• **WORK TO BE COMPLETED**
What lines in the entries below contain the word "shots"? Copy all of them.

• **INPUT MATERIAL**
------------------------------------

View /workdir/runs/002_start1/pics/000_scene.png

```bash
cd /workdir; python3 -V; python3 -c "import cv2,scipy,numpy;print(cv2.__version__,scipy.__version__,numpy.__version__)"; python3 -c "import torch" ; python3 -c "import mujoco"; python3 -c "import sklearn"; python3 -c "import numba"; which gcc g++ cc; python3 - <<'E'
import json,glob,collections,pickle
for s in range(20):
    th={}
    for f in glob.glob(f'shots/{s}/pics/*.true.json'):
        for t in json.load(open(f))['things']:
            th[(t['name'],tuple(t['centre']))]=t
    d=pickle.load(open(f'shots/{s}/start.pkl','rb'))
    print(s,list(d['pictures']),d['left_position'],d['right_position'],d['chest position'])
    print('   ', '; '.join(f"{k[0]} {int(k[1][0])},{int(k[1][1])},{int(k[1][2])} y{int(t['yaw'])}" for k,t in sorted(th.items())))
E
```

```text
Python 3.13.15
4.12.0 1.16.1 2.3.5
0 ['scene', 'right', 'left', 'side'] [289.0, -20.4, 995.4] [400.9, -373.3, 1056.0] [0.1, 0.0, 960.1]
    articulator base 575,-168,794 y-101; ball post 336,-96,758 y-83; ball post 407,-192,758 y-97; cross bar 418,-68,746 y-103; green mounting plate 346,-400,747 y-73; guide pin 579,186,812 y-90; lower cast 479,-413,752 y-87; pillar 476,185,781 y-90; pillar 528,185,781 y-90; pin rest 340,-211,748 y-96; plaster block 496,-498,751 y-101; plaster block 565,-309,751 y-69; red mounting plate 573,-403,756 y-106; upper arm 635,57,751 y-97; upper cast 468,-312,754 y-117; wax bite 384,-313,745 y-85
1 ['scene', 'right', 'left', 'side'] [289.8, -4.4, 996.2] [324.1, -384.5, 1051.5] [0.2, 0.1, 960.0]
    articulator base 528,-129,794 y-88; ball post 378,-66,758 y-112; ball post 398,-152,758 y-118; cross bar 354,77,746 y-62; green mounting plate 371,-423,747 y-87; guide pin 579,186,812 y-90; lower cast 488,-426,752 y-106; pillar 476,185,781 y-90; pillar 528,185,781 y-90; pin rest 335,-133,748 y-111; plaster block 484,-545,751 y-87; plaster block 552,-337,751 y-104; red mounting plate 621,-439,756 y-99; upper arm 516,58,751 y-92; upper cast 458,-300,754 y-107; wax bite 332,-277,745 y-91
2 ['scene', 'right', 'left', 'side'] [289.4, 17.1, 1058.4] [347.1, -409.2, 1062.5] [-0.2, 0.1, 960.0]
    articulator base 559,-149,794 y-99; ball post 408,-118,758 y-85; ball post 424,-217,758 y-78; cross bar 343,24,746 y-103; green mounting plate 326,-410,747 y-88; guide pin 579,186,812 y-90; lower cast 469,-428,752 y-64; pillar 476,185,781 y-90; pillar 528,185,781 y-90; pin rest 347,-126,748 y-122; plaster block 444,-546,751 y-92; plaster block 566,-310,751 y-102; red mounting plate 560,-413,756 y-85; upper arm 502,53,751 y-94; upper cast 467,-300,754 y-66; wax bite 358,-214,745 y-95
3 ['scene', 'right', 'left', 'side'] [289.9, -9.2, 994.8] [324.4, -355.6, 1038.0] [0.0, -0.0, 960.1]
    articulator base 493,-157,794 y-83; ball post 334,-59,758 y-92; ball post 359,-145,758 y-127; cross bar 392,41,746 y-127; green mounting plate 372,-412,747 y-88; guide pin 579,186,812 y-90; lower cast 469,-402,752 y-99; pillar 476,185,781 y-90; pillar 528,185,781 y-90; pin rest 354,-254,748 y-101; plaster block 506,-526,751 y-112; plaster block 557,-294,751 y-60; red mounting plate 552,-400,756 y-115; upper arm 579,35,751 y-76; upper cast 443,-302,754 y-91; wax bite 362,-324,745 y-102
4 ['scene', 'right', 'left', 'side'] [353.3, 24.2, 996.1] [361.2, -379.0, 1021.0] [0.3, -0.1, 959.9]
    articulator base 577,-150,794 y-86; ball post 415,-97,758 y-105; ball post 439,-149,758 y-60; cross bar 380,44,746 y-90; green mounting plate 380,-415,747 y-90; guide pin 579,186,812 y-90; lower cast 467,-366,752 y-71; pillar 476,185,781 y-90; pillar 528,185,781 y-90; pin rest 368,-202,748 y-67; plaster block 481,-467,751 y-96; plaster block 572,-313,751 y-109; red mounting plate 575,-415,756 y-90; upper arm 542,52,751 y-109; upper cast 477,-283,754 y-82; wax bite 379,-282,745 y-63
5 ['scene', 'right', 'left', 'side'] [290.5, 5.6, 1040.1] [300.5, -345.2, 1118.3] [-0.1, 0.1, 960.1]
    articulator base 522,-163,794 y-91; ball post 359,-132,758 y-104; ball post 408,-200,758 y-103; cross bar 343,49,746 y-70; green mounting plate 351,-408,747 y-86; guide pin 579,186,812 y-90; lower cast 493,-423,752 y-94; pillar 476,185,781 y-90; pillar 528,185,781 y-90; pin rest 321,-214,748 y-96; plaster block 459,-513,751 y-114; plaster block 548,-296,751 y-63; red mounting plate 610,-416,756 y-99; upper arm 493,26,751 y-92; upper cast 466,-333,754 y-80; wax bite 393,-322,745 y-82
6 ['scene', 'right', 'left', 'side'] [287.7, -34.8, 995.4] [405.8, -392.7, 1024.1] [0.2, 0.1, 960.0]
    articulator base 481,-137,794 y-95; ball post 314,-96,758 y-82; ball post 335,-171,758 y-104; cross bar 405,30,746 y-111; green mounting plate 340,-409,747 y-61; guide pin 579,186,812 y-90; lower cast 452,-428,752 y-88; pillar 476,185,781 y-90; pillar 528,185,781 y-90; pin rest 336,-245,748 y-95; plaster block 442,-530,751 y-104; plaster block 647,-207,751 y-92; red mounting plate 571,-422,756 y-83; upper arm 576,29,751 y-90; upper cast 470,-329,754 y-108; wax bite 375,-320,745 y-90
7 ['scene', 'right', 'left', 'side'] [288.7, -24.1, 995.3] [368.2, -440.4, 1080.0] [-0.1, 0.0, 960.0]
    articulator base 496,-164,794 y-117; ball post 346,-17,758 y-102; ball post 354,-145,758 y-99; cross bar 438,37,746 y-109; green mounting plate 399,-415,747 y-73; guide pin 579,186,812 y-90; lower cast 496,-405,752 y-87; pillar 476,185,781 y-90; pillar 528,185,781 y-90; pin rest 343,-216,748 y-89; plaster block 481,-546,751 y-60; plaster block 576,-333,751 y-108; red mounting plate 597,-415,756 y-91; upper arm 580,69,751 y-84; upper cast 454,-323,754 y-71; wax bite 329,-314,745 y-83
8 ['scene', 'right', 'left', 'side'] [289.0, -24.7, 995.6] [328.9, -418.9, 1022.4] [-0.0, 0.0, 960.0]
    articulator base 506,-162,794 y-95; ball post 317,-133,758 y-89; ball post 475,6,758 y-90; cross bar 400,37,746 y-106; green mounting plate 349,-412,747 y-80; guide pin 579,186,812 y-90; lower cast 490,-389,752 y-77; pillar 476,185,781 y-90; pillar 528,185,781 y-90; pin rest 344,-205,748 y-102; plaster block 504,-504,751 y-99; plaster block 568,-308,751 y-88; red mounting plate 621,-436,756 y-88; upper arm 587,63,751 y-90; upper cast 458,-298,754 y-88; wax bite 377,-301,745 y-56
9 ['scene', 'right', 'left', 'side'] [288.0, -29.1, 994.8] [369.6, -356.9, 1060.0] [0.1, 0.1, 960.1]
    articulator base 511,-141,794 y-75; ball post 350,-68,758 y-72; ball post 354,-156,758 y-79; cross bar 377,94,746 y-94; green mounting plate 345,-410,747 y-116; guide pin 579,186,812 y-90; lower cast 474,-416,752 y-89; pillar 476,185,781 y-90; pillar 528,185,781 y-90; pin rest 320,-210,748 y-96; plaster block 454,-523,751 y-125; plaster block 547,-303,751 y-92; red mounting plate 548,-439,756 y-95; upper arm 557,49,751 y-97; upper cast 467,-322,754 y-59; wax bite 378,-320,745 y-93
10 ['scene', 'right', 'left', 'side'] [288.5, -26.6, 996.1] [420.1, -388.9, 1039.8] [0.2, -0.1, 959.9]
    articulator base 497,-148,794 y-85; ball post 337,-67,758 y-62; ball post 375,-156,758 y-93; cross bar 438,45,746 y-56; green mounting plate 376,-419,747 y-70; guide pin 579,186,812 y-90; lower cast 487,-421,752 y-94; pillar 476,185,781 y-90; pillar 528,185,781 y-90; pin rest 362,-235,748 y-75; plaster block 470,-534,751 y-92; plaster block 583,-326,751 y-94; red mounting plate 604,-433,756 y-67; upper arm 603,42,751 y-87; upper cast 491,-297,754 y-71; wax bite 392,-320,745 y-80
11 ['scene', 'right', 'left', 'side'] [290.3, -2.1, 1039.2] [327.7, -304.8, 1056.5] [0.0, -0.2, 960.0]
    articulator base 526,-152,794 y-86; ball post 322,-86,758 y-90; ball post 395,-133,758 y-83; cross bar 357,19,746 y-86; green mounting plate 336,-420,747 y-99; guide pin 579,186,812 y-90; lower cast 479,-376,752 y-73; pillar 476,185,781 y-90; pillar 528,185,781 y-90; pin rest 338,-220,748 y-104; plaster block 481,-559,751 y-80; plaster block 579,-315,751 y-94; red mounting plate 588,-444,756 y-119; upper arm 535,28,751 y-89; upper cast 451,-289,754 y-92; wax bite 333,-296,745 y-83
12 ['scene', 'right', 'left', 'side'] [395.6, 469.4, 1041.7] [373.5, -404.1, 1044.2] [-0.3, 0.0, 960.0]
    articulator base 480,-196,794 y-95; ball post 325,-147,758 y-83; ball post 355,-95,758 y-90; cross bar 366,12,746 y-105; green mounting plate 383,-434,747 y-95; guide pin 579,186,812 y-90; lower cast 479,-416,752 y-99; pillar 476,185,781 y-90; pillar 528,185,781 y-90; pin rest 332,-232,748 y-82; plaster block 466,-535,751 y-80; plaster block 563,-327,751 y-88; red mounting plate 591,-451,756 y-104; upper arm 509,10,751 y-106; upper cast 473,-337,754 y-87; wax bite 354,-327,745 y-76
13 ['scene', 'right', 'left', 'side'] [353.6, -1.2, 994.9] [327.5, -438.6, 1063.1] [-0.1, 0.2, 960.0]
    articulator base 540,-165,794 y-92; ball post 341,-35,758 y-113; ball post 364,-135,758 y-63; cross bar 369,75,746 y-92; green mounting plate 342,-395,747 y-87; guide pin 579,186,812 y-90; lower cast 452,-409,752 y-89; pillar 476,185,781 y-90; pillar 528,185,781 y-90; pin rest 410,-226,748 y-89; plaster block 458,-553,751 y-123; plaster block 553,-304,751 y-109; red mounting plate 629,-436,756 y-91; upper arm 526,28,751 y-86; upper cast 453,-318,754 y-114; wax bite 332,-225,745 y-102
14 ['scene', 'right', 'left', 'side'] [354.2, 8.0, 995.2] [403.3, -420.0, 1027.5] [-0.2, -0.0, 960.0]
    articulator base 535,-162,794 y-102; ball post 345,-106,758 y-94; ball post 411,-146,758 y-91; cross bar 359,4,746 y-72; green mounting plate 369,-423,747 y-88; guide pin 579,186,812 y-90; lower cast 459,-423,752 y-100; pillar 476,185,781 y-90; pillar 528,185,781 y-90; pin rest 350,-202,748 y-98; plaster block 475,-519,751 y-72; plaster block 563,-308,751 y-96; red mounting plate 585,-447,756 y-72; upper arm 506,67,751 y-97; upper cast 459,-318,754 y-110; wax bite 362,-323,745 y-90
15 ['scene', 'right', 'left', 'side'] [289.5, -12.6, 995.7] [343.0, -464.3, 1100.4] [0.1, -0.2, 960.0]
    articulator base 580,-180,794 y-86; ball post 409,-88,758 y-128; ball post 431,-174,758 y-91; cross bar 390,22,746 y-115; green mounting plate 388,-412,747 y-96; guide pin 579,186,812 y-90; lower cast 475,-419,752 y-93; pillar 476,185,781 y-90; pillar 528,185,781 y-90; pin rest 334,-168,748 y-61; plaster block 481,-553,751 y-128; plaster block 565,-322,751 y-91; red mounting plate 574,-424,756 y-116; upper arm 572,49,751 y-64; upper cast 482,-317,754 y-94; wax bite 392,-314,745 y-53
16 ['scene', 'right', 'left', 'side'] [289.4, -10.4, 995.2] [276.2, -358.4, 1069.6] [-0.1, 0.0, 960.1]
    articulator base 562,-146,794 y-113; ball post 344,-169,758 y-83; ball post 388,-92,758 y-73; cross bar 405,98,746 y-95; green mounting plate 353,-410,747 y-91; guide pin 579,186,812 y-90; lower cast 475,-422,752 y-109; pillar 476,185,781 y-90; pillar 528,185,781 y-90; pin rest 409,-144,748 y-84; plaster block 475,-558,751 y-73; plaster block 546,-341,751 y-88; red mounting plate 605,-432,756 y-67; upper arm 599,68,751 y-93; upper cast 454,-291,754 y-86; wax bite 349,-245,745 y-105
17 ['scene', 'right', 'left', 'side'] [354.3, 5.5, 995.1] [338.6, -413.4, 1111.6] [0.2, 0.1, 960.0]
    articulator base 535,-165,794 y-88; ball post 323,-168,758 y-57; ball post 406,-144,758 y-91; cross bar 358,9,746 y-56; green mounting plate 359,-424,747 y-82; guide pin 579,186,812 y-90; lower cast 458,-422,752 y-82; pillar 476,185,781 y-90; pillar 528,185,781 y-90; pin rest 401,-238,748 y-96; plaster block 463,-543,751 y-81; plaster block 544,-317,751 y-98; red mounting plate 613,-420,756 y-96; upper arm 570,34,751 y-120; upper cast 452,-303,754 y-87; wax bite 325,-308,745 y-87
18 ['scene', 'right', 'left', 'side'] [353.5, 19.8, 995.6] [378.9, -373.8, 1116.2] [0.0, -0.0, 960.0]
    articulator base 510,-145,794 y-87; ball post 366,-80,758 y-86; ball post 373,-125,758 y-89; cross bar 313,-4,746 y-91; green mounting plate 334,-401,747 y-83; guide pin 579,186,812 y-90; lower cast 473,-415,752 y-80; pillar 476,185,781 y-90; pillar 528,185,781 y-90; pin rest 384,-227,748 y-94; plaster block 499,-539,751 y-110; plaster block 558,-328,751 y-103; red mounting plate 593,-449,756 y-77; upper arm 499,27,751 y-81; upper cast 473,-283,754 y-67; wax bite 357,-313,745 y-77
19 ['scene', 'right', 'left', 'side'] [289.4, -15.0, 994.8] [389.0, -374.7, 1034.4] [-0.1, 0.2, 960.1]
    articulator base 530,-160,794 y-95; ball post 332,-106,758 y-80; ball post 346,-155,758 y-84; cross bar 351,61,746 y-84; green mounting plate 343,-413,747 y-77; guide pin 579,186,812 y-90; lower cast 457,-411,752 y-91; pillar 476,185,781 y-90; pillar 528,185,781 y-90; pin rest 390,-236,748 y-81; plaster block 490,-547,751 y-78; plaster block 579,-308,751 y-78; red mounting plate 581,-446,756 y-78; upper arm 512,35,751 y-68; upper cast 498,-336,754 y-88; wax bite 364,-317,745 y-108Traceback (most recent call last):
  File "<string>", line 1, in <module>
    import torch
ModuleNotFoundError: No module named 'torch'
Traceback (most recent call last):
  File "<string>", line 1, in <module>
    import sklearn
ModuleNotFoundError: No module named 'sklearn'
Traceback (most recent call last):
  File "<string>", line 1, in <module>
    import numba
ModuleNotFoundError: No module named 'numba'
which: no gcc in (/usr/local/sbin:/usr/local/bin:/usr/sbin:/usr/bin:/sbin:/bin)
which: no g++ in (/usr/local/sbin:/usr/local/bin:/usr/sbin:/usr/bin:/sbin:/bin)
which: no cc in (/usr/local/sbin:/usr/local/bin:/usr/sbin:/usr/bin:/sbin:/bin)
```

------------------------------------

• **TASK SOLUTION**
    for f in glob.glob(f'shots/{s}/pics/*.true.json'):
    d=pickle.load(open(f'shots/{s}/start.pkl','rb'))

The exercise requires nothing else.